ところが先日、保育園の役員をご一緒しているYさんがわが家にいらっしゃったときに持ってきたベーグルを食べて、ひさしぶり、それこそ20年ぶりぐらいに「うまい!」と感激。わたしが地球上でいちばん好きな食べ物、大阪名物551の蓬莱の豚まんの皮を彷彿とさせる、もちもち感とほのかな甘みが尾を引き、気がつくと一個平らげてしまっていた。生地の食感だけではなく、持ってきていただいたフレーバーベーグル3種のフレーバーも「抹茶小豆」「エスプレッソキャラメル」「紫芋」とわたし好みのネットリ系。日替わりで常時10種類ほどがお店に並ぶという。わが家から歩いて行ける距離にある白山ベーグルという店のもので、イートインもあるのだが、「いつ行っても空いていて、お店がなくなっちゃうんじゃないか心配なんです」とYさん。以来、わたしの白山ベーグル参りがはじまった。
週に二度ほどお店へ行って買い込み、一日一個ペースで消費しているのだが、わたしに負けず劣らず、たまの食いっぷりがすごい。丸ごとつかんでかぶりつき、上下四本ずつの歯で削るように食べ、トンネルを掘り進むモグラのように、気がつくとドーナツ型の中心部まで食べ進んでいる。蓬莱の豚まんにも驚くべき食欲を見せたが、やはり相通じるものがあるのかもしれない。食べ物の好みが遺伝したようでうれしくなる。
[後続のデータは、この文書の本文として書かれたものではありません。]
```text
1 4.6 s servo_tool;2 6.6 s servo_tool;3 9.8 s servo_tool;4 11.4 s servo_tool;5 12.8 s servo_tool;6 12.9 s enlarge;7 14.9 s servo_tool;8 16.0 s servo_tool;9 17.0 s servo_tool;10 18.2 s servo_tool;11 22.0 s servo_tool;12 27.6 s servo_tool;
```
生地にすりつぶした野菜を練りこんである紫芋やかぼちゃがお気に入りだが、バジルトマトなどという大人っぽいおかず系も好んで食べる。ベーグルをくわえている間は口封じができておとなしいので、外出時には「持ち歩きベビーシッター」となる。この店がなくなっては大変、とわたしもYさんにならって伝道中。